(Aqʹui·la) [Latin, eagle].
A natural Jew and native of Pontus in northern Asia Minor. Priscilla, his wife and loyal companion, is always mentioned in association with him. Banished from Rome by Emperor Claudius’ decree against Jews as of January 25, 50 C.E., they took up residence in Corinth. (Acts 18:1, 2) When Paul arrived there in the autumn of 50 C.E., Aquila and Priscilla kindly received him into their home. A very close friendship developed among them as they worked together at their common trade of tentmaking and as Aquila and Priscilla doubtless aided Paul in building up the new congregation there.—Acts 18:3.

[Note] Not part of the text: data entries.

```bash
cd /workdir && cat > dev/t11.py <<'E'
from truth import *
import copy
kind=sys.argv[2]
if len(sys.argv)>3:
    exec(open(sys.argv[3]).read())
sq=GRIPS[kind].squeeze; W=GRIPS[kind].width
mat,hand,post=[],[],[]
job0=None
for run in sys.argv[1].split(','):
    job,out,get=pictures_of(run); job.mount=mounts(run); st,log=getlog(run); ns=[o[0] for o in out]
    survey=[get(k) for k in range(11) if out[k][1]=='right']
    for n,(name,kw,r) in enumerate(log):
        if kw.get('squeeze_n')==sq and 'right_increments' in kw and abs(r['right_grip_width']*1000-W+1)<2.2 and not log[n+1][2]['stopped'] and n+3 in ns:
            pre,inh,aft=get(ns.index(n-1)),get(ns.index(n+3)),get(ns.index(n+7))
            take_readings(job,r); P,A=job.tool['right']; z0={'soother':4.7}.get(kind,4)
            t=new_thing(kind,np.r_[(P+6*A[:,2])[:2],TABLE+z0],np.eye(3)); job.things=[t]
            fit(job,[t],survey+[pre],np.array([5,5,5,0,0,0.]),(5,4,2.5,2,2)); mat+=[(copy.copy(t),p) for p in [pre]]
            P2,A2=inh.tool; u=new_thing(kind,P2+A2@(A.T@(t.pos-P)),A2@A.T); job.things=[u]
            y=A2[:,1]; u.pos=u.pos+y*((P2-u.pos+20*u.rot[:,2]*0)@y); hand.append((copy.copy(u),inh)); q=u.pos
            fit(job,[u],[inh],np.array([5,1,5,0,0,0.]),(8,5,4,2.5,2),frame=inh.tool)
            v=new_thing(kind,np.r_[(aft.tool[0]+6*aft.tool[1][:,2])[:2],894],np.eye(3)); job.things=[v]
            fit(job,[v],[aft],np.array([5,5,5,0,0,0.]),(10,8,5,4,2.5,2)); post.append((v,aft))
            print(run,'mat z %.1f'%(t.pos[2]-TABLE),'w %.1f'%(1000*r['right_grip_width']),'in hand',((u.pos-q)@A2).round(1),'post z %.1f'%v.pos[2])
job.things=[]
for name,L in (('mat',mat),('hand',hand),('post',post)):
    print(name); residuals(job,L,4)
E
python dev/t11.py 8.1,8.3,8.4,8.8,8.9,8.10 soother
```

When Paul sailed for Syria at the end of his second missionary tour in the spring of 52 C.E., Aquila and Priscilla went as far as Ephesus with him. (Acts 18:18, 19) They remained there at least until Paul wrote to the Corinthians from there about 55 C.E. Their home was used as the local meeting place for the congregation and there they had the privilege of assisting the eloquent Apollos to a more accurate understanding of the way of God. (1 Cor. 16:19; Acts 18:26) By the time Paul wrote to the Romans, about 56 C.E., Claudius’ rule had ended and Aquila and Priscilla had returned to Rome, for Paul conveyed his greetings to them, his “fellow workers.” (Rom. 16:3) Here, also, the congregation met in their house. (Rom. 16:5) Sometime during their relationship with Paul, Aquila and Priscilla had “risked their own necks” in behalf of Paul, thus meriting the thanks of all the congregations. (Rom. 16:4) Later they again moved back to Ephesus, for Paul, while in Rome just before suffering martyrdom (about 65 C.E.), asked Timothy to convey his greetings to them there.—1 Tim. 1:3; 2 Tim. 4:19.